Pointwise convergence of series $\sum_{n=1}^{\infty}\frac{1}{n}e^{-nx}$ For my math course I have to show that the series $$\sum_{n=1}^{\infty}\frac{1}{n}e^{-nx}$$ converges pointwise on $I=(0,\infty)$ and find the limit.
I think I should prove that $f_n$ is a Cauchy sequence which would show that the series converges. So what I have so far is this:
We want to show that $\forall \varepsilon>0$ there exists an $N\in\mathbb{N}$ such that for $m,n\geqslant N$ we have $|{f_m-f_n}|<\varepsilon$. Also take $m>n$. 
Filling this in gives
$$|f_m-f_n|=|\frac{e^{-mx}}{m}-\frac{e^{-nx}}{n}|=\frac{e^{-nx}}{n}-\frac{e^{-mx}}{m}\leqslant\frac{e^{-nx}}{N}-\frac{e^{-mx}}{N}=\frac{e^{-nx}-e^{-mx}}{N}\leqslant\frac{1}{N}<\varepsilon$$
So we pick our $N$ to be $N>\frac{1}{\varepsilon}$. And then we have proven the convergence.
I am however not really sure if the step where I go from $n$ and $m$ in the denominator to $N$ is actually true.
Also, I've tried writing out this sequence to see what this limit might be, but I'm getting nowhere, really. So any tips on either proving the pointwise convergence and finding the limit is very much appreciated!
 A: Hint: for $|x|\lt1$,
$$
\log\left(\frac1{1-x}\right)=\sum_{k=1}^\infty\frac{x^k}{k}
$$
To show convergence, one could try comparing the series to a Geometric Series.
A: In order to show that the given series converges pointwise on $]0,+\infty[$, just fix $x$ in such interval and consider the series. The general term is
$$
\frac1{ne^{nx}}
$$
thus clearly converges; root test sounds good.

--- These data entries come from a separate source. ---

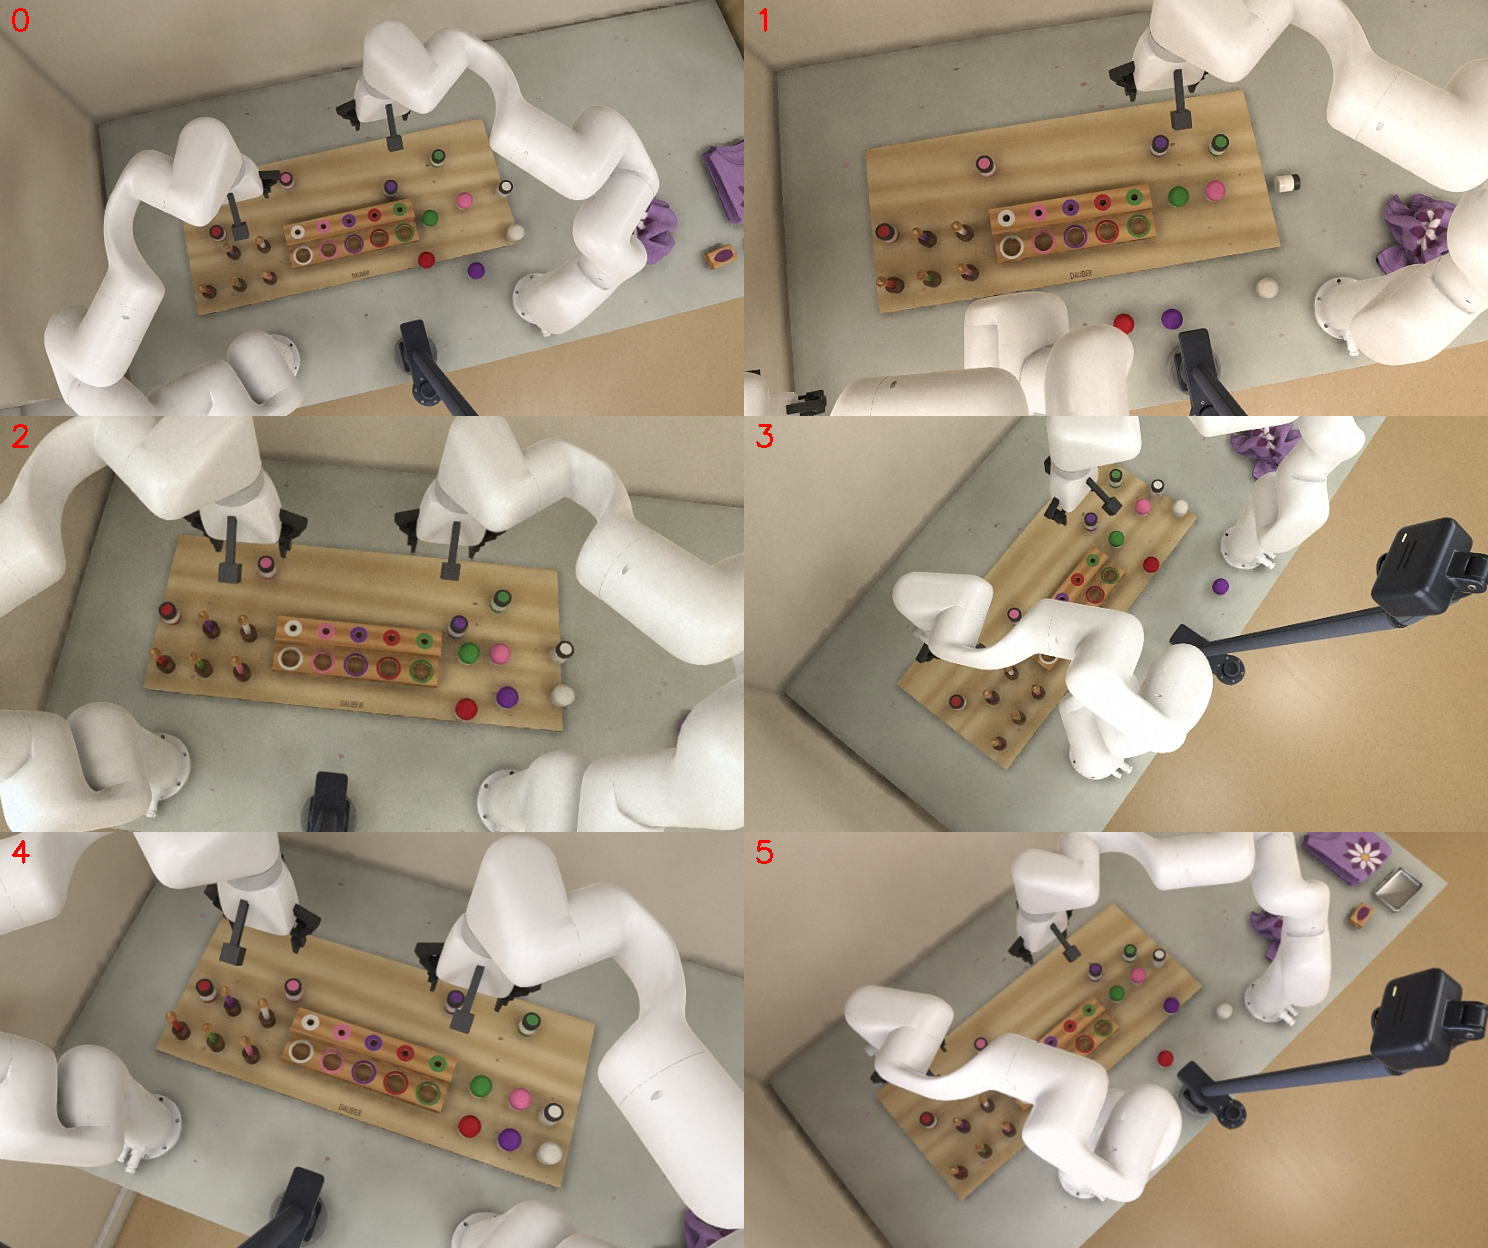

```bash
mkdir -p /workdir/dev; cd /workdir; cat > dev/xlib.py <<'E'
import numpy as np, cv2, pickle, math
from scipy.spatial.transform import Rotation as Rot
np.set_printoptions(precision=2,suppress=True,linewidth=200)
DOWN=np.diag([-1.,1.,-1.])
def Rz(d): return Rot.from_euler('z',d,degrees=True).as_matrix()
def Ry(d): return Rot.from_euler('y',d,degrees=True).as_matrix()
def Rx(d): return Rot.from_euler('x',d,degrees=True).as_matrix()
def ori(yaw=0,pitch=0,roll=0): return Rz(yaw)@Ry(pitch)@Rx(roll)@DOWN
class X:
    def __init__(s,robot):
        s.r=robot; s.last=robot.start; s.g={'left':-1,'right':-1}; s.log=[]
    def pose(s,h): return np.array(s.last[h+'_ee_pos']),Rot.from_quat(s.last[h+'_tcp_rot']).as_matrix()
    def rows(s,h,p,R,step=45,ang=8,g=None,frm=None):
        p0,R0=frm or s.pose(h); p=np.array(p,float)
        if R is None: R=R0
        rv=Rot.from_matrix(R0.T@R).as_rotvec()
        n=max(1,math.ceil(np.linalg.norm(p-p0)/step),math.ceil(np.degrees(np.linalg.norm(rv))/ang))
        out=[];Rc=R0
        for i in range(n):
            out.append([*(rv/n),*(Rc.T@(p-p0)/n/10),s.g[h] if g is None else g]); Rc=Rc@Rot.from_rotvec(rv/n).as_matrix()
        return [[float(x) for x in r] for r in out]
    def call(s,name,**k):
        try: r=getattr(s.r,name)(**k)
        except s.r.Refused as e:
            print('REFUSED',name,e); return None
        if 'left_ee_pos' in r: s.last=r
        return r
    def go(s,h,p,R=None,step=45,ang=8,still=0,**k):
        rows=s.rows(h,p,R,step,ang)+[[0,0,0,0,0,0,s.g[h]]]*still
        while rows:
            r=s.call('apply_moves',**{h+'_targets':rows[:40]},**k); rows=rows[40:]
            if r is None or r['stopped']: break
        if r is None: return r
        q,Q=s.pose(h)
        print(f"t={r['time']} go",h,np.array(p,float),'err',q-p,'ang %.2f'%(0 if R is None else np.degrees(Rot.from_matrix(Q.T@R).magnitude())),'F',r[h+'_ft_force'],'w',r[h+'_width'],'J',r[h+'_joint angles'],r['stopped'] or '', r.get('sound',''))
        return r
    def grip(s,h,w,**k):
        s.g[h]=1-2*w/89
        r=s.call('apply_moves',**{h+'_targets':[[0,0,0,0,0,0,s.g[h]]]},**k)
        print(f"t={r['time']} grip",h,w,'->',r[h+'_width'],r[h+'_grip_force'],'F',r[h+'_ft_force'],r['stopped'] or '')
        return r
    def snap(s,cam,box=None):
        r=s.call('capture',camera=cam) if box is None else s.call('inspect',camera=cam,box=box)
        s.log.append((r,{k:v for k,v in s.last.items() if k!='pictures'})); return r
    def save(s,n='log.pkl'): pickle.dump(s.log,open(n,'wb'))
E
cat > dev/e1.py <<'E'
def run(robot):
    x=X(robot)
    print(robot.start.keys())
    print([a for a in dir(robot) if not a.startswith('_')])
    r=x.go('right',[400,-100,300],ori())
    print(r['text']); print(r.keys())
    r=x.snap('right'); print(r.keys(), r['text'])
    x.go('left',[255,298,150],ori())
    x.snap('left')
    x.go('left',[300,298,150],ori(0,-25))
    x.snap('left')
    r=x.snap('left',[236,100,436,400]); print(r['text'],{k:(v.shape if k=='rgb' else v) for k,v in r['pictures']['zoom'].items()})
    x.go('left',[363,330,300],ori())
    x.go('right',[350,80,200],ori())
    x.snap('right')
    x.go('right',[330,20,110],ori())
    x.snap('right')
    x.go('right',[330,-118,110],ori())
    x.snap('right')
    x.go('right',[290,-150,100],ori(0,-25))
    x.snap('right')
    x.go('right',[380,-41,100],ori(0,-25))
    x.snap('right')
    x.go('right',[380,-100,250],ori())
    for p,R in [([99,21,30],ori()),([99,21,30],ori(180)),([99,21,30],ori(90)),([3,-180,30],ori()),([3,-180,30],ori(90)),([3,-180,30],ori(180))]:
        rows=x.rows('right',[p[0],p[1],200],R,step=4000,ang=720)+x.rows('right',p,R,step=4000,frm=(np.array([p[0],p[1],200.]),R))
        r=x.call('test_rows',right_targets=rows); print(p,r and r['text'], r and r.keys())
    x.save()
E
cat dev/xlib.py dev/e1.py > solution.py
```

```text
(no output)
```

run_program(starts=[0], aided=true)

Let's now find the sum. Observe that
$$
\left(-\frac{e^{-nx}}{n}\right)'=e^{-nx}
$$
then
$$
\sum_{n=1}^{+\infty}e^{-nx}=\frac{e^{-x}}{1-e^{-x}}
$$
but since
$$
\sum_{n=1}^{+\infty}e^{-nx}
=\sum_{n=1}^{+\infty}\left(-\frac{e^{-nx}}{n}\right)'
=-\left(\sum_{n=1}^{+\infty}\frac{e^{-nx}}{n}\right)'
$$
we get that
$$
\sum_{n=1}^{+\infty}\frac{e^{-nx}}{n}
=-\int\frac{e^{-t}}{1-e^{-t}}\,dt
=-\log(1-e^{-x})+C
$$
passing to the limit $x\to+\infty$ both series and $\log$ vanish, thus $C=0$.
The only fact to check is this last passage of the limit for $x\to+\infty$ under the sum; but this is allowed because, for any fixed $M>0$, the series above is uniformly convergent in $[M,+\infty[$.